No cometimento da norma individual fixada pelo juiz está a relação de autoridade estabelecida entre o juiz e o jurisdicionado. Essa
relação, nessa norma, é indiscutível. Essa relação de autoridade consiste, porém, no conteúdo do relato da norma que estabelece a
competência do juiz para editar a norma individual e concreta. Em outras palavras: o cometimento de uma norma é o conteúdo do relato de
uma norma anterior. Fala-se em ‘norma’ para fins de simplificação, mas – insiste-se- se está no plano pragmático, a relação aqui é entre
discursos normativos: uma relação entre o aspecto relato de uma norma e o aspecto cometimento de outra. (MARTINS, 2004, p. 186).

Nesse diapasão, é possível perceber que, na esfera pragmática, a validade não diz respeito a uma relação entre as normas, mas sim,
entre discursos.
CONCLUSÃO

A pesquisa realizada demonstrou a possibilidade de considerar a semiótica jurídica como proposta de compreensão de um discurso
jurídico, bem como sua contribuição para que o conhecimento deixe de ser considerado particular de uma esfera hermética.

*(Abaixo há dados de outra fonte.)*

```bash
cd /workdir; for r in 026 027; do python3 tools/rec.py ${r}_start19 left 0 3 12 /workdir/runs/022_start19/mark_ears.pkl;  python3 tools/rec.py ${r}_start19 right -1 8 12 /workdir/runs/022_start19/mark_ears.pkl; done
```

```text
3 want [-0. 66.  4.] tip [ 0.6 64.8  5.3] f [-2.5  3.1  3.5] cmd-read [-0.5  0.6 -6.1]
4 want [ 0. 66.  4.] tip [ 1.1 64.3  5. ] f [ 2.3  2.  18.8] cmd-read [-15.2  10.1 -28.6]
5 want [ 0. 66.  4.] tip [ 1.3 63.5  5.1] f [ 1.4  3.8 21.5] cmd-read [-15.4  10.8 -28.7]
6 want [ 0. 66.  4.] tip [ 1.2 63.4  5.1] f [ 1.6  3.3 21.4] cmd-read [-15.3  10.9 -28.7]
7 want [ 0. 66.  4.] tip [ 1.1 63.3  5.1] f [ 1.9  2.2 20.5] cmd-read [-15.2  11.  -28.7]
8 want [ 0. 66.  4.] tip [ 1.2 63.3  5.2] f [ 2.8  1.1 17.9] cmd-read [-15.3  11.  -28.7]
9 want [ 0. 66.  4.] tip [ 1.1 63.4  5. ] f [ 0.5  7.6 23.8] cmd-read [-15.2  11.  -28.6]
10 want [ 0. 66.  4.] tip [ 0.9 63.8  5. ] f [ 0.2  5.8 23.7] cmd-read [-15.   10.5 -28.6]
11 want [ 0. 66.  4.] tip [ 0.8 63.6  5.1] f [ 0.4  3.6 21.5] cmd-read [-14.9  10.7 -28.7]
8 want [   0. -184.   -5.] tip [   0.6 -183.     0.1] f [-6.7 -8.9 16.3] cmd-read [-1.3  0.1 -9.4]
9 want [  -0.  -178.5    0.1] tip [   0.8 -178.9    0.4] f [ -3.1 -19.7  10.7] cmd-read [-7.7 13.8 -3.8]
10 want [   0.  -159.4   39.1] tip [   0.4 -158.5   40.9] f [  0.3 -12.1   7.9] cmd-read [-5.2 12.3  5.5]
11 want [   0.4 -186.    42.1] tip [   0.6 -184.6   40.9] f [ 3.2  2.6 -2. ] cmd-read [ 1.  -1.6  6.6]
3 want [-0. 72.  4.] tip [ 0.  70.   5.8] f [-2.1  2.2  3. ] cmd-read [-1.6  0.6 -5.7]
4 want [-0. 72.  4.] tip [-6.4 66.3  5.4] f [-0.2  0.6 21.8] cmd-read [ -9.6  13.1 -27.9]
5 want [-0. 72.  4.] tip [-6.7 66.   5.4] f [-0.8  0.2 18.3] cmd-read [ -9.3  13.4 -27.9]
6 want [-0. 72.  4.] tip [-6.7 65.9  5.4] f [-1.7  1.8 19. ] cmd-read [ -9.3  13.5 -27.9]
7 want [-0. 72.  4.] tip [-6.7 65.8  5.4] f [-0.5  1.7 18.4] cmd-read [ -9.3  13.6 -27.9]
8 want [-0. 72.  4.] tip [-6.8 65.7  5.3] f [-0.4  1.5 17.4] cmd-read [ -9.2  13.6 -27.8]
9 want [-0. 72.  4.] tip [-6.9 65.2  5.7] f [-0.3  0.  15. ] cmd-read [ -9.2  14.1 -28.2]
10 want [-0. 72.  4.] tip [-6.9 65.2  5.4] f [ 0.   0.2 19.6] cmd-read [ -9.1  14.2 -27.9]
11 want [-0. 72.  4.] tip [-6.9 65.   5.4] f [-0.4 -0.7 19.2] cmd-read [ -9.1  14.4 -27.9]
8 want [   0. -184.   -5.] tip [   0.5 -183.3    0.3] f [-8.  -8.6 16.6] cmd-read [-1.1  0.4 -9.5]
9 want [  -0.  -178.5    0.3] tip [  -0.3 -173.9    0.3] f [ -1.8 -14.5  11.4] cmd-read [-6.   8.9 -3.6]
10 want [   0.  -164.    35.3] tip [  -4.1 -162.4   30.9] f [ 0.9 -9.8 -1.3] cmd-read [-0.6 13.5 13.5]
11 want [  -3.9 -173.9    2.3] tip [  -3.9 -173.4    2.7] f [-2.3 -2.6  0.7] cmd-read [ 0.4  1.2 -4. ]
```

O excessivo
formalismo das instituições, e também do próprio Direito, afasta a tradução de elementos jurídicos baseados em expressões da
manifestação cultural da sociedade em que estão inseridos.

A busca de sentido, no discurso jurídico, é justificável pela dificuldade de elucidar questões decorrentes da interpretação da
linguagem destacada na esfera normativa. Ademais, é notório que a terminologia quase inacessível do Direito, mesmo crescente e
exaltada pelas academias, constitui óbice que vem a comprometer a eficácia da prestação jurisdicional, resultando em descrédito por
parte do cidadão comum. Urge salientar que essa aparente obscuridade tem o condão de gerar consequências, principalmente no que diz
respeito às decisões judiciais, que se tornariam despidas de efetividade sem a correlata interpretação e compreensão do discurso jurídico.

A metodologia empregada é resultante de pesquisa bibliográfica, pois abrange as referências já tornadas públicas em relação ao
tema de estudo, como pesquisa por intermédio da consulta de livros, publicações especializadas, artigos jurídicos e dados oficiais
publicados na Internet, em sítios eletrônicos especializados, além de consulta a fontes doutrinárias existentes acerca do assunto. O
presente artigo buscou analisar os aspectos que envolvem a interpretação constitucional, a semiótica como conceito, as dimensões da
semiótica, a semiótica sob a perspectiva jurídica, bem como os elementos que constituem o discurso jurídico, a análise semiótica na
teoria da interpretação.

A leitura do Direito, a partir da construção de argumentos que validem a aplicação das leis e legitimem o sentido das normas é
prerrogativa do cientista jurídico, pois denota apurada reflexão sobre a prática legal e, eminentemente, sobre a filosofia do direito.